– Но кто согласится выдать себя за родственника? И если уж посвящать в суть дела еще кого-то, то неплохо было бы иметь этого человека в Лондоне, чтобы он присмотрел за Васильевым по дороге туда, и там не давал бы воли. Этим двум я больше не доверяю.
– Мне кажется, я знаю за такого человека. У моей дамы…
– С которой Продеус снимал чертей?
– Да-да, с ней вместе населяет квартиру на улице Сен-Жак одна русская, некая Дарья Семеновна Крылова. Не женщина, а циклоп какой-то. Тут она уже несколько лет, при госпитале Сен-Лазар акушерству и повивальному искусству обучалась, а ныне живет в бедственном положении. Я думаю, она согласится.
Рачковский долго и пристально смотрел в лицо Ландезену, потом сказал с тяжелым вздохом:
– Тогда я поручу тебе договориться с ней, а сам улажу дела с префектом Граньоном.
Поездка в местечко Шарантон ле Пон, где находилась шарантонская больница для умалишенных, была обставлена просто и без затей. Рачковский нанял экипаж и заехал за Ландезеном и его протеже на улицу Сен-Жак.

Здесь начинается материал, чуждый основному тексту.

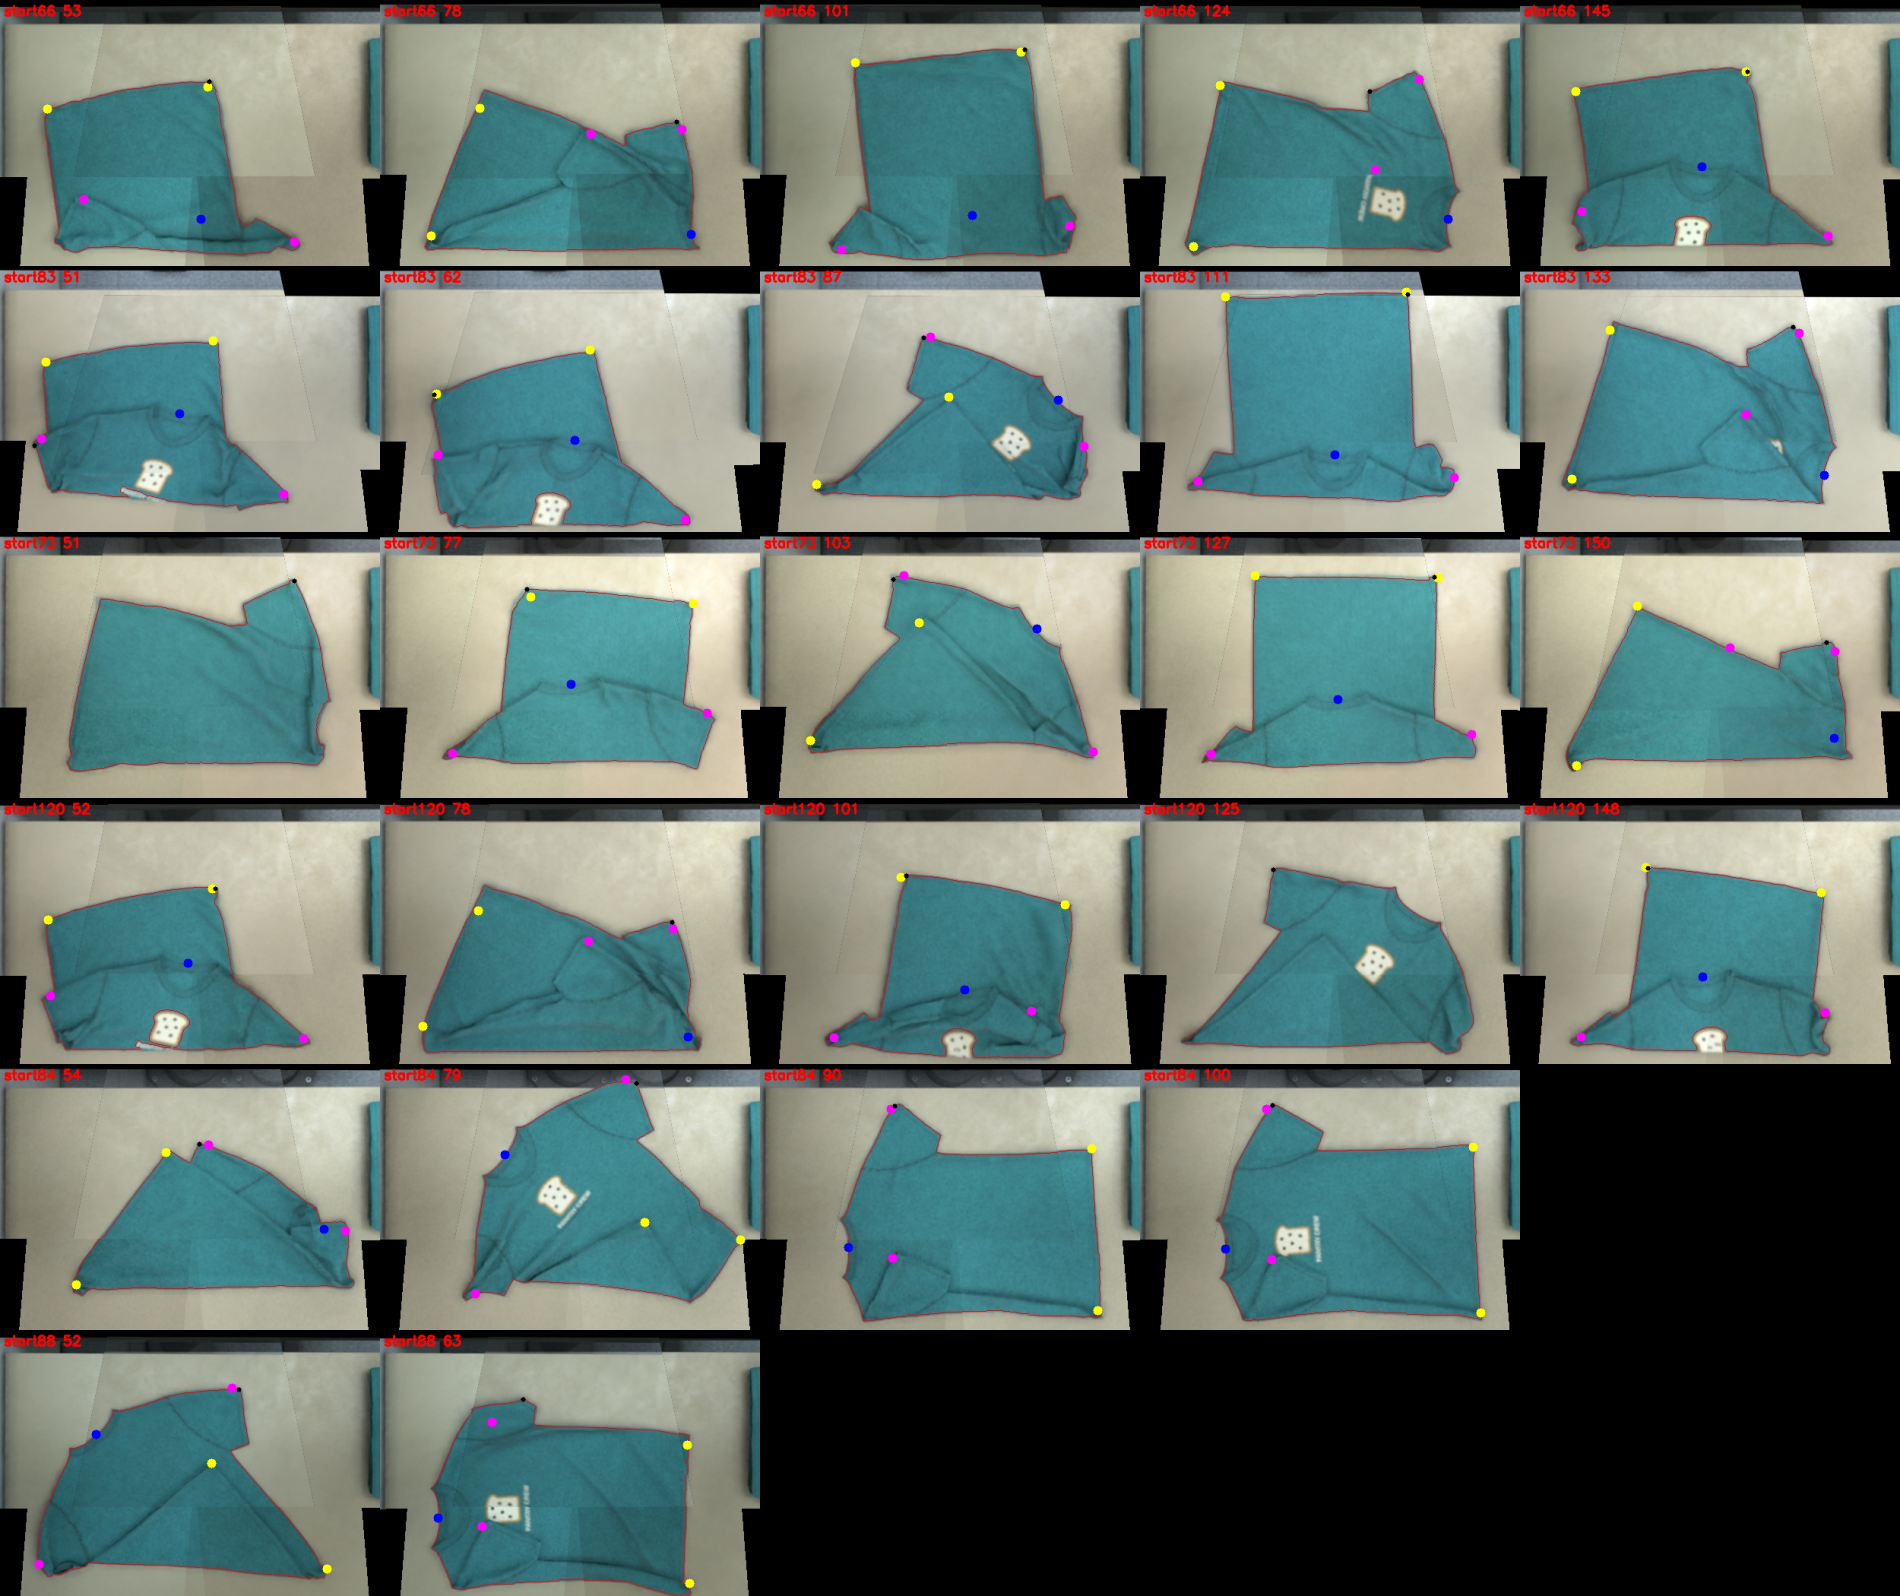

Дарья Крылова была еще сравнительно молода – ей не было и тридцати. Но ее мощное телосложение и пышные телеса, которым не мог придать пристойную форму даже туго затянутый корсет, вызывали в людях при встрече невольное уважение и почтительную боязливость. Ее большие руки в мужских перчатках сжимали ручку лакированного акушерского саквояжа. Зад ее был увенчан почтенных размеров турнюром, какие были модны еще два года назад и какой постеснялась бы надеть любая следящая за модой женщина. Крупные черты лица ее с ярко нарумяненными щеками и нравственно наморщенный лоб не носили неприятного отпечатка излишнего ума, а светлые глаза старой девы, проведшей всю свою жизнь в ежеминутной борьбе за соблюдение в безукоризненной чистоте собственной невинности, заставляли любого мужчину держаться от этой барышни поодаль.
– У тебя наметанный глаз, Ландезен, – заметил Рачковский, открывая Дарье дверцу и спуская подножку. – Мадемуазель Крылова как раз то, что нам надо. К такой и подступиться-то боязно.

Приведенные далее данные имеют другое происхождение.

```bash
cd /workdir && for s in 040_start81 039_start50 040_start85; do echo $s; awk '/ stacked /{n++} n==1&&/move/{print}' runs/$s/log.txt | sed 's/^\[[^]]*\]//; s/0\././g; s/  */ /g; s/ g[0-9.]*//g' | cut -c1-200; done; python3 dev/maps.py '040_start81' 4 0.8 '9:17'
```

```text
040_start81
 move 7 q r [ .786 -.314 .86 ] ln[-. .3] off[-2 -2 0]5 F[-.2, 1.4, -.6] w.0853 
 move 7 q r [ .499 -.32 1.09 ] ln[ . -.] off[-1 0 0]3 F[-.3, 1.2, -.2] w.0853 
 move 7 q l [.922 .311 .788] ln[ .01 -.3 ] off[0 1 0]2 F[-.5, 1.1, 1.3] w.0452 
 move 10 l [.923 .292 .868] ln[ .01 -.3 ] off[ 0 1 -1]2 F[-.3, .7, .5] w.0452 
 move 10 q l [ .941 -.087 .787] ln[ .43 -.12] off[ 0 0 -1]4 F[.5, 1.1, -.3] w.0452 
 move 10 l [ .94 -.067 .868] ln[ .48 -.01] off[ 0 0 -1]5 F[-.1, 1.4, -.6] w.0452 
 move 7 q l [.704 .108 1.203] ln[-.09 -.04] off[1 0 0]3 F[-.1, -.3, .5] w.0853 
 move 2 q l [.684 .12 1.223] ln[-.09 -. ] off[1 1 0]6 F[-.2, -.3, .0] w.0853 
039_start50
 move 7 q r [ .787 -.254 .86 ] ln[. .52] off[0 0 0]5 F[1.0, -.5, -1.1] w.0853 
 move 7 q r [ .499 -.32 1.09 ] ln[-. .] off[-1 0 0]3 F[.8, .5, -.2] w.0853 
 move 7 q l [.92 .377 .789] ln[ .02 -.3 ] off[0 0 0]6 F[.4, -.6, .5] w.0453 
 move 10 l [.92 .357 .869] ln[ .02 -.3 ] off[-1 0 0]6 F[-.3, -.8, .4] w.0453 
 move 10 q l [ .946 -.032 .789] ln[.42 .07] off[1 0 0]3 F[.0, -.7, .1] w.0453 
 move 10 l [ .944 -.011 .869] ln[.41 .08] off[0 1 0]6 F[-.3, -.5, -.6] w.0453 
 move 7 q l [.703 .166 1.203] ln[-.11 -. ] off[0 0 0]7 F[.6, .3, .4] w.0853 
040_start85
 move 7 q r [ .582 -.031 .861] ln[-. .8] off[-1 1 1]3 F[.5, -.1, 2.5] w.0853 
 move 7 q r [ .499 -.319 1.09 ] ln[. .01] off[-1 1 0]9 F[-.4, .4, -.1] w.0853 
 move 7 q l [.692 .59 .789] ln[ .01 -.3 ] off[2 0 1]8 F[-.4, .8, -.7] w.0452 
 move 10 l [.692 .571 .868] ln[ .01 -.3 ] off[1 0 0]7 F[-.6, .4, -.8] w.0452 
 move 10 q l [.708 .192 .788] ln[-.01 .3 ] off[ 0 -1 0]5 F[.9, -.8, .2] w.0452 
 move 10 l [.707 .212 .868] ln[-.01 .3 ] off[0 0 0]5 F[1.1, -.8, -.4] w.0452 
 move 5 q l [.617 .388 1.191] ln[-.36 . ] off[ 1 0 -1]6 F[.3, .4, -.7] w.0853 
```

Экипаж переехал на правый берег Сены и покатил в Шарантон. У здания тюрьмы Ландезен вылез и, взяв у Рачковского толстый бумажник, ушел договариваться с тюремным начальством.
– Ну-с, голубушка, расскажите мне о себе, – предложил Рачковский. – А то нам с вами дело государственное делать, а я о вас и не знаю ничего. Давно ли вы в Париже?
– Три года. Я ведь, ваше благородие, в Петербурге на Надеждинских родовспомогательных курсах училась, а потом благодетель мой, купец Васин, земля ему пухом, отправил меня учиться заграницу.
– Что еще за Васин?
– Второй гильдии купец. Как батюшка с матушкой преставились, я к нему в дом в услужение пошла.
– Так значит, родителей у вас, душечка, нет?
– Сирота я! – завыла Дарья, доставая из ридикюля платок размером с небольшую скатерть и обкладывая им свой нос.
Экипаж заходил ходуном от ее рыданий.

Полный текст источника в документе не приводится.